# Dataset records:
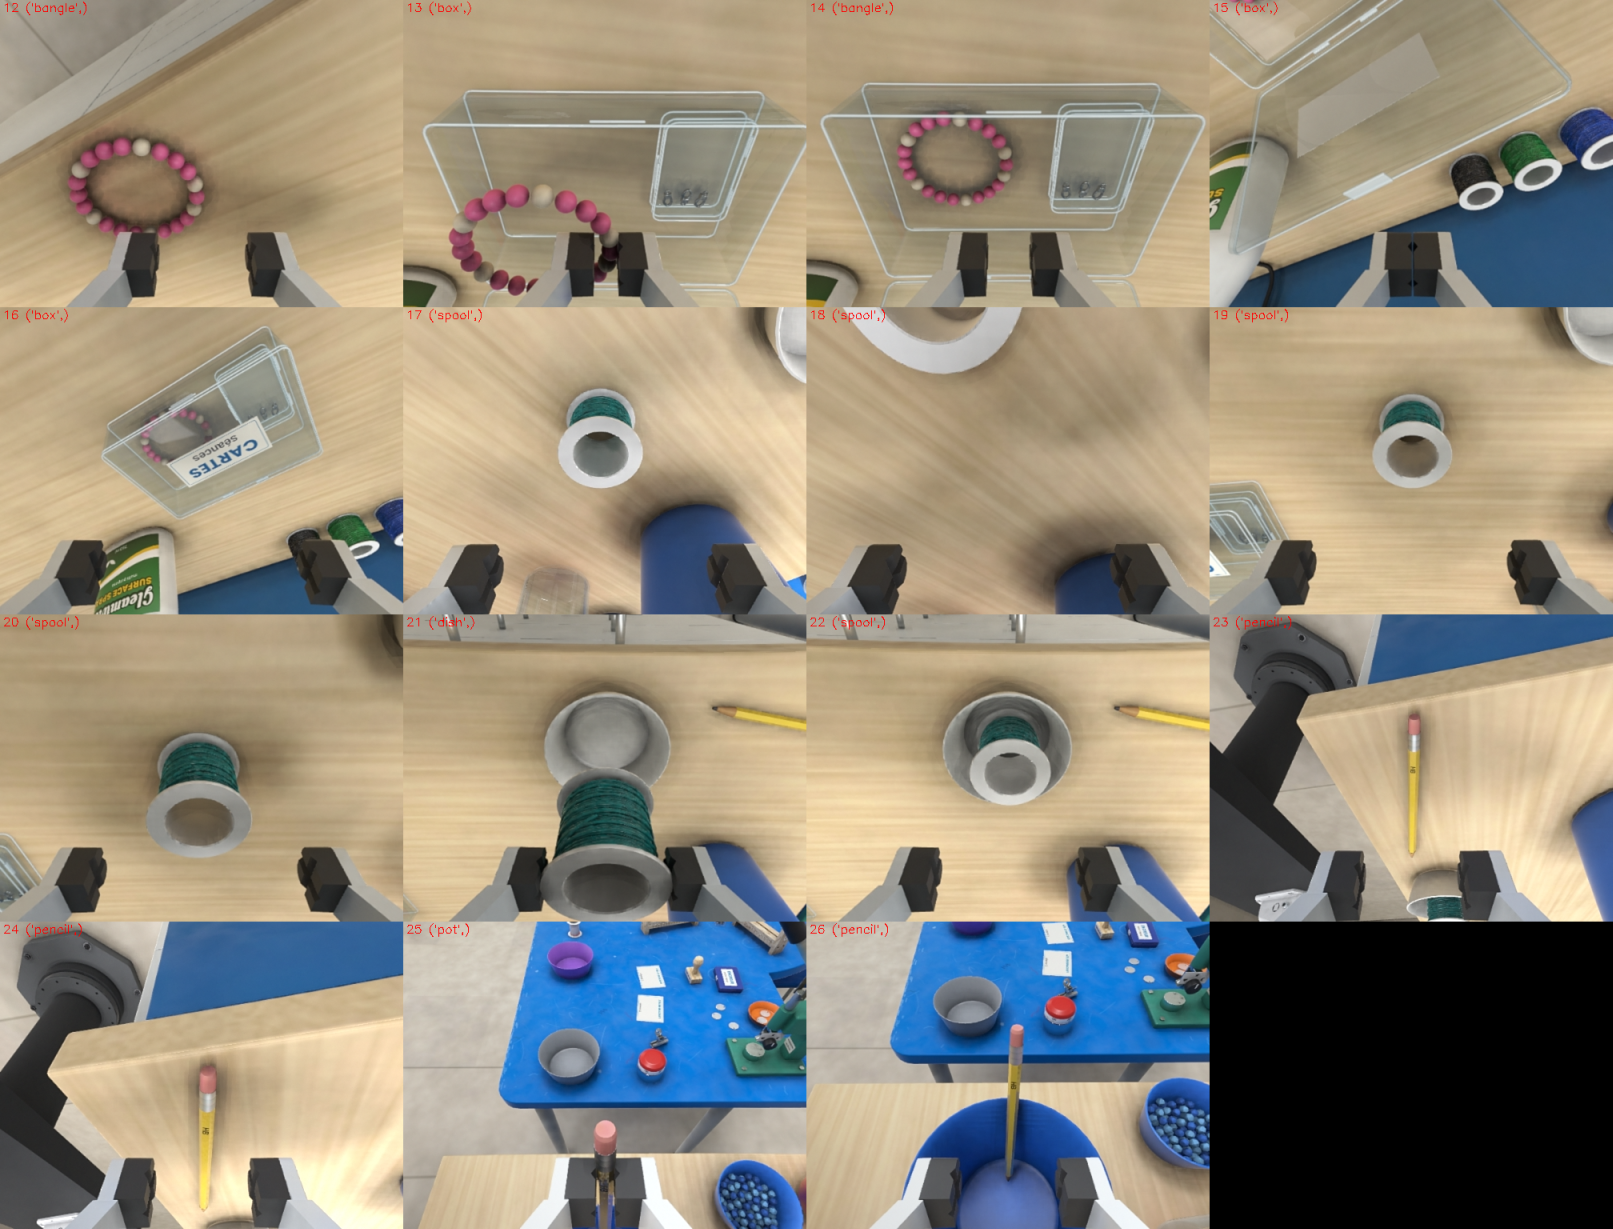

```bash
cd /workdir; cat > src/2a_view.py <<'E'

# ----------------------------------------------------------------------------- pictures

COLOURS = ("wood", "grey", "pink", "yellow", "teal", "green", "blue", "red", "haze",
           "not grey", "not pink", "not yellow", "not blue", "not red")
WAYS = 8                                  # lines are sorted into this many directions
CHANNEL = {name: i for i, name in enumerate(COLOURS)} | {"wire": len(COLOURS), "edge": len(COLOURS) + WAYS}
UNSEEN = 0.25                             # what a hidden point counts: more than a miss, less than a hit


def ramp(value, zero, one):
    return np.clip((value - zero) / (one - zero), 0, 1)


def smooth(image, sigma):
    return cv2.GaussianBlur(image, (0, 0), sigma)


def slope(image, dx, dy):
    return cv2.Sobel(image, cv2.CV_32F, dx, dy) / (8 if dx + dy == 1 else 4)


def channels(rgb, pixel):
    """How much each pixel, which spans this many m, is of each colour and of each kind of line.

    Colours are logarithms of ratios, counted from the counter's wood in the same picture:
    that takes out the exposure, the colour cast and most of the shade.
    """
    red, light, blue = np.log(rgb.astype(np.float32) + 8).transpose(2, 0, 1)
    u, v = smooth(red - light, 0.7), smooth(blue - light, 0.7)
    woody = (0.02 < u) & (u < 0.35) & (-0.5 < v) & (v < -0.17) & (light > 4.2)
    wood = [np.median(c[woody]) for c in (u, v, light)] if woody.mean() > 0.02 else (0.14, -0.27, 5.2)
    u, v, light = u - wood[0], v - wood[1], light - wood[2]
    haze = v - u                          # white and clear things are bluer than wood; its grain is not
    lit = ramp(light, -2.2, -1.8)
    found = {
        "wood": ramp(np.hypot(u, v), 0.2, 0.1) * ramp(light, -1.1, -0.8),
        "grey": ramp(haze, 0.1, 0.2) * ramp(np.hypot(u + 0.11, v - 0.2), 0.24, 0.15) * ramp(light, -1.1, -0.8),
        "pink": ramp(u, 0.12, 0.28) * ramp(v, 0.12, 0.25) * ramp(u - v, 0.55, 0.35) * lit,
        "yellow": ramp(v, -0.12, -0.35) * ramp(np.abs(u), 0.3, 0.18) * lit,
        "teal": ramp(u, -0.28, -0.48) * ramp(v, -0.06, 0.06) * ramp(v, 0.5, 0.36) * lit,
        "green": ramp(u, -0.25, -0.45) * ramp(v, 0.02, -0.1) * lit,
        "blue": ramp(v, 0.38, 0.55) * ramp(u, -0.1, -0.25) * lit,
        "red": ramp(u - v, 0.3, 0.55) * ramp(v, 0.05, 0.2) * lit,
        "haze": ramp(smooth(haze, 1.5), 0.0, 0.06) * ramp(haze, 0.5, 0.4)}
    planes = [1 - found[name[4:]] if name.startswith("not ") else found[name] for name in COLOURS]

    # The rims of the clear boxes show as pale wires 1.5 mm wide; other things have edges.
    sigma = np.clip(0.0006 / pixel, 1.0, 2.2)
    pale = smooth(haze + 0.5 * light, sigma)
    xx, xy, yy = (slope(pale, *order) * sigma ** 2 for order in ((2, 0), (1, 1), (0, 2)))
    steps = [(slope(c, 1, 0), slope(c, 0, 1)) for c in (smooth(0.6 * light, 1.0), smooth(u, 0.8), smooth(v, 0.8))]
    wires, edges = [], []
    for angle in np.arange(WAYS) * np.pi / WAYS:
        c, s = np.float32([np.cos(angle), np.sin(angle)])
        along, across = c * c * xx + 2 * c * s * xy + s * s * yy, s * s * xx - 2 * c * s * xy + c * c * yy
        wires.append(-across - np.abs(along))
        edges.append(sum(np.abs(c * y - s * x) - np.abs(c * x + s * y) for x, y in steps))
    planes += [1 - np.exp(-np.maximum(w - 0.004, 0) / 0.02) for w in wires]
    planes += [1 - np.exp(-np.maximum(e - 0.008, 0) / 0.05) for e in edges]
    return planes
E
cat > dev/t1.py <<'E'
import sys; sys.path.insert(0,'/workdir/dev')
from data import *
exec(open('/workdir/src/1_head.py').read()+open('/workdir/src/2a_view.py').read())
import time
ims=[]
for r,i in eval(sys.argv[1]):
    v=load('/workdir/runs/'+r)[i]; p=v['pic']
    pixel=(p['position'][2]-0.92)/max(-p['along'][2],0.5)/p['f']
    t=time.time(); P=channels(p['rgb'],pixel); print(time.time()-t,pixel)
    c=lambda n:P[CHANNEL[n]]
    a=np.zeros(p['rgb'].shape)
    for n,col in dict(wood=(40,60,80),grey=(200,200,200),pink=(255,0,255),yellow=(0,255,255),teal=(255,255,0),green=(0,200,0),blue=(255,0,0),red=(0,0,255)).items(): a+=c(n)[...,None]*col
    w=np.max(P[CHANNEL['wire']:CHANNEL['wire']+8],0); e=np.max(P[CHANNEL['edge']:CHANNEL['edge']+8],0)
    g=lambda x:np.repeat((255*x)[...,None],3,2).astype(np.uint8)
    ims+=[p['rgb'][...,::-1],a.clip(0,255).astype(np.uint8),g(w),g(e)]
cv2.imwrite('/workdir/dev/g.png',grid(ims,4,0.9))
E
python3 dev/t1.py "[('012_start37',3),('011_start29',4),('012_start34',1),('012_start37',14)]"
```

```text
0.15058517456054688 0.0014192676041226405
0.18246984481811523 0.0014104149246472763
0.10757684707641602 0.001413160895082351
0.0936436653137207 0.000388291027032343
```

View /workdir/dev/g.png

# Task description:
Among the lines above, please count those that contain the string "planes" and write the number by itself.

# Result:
4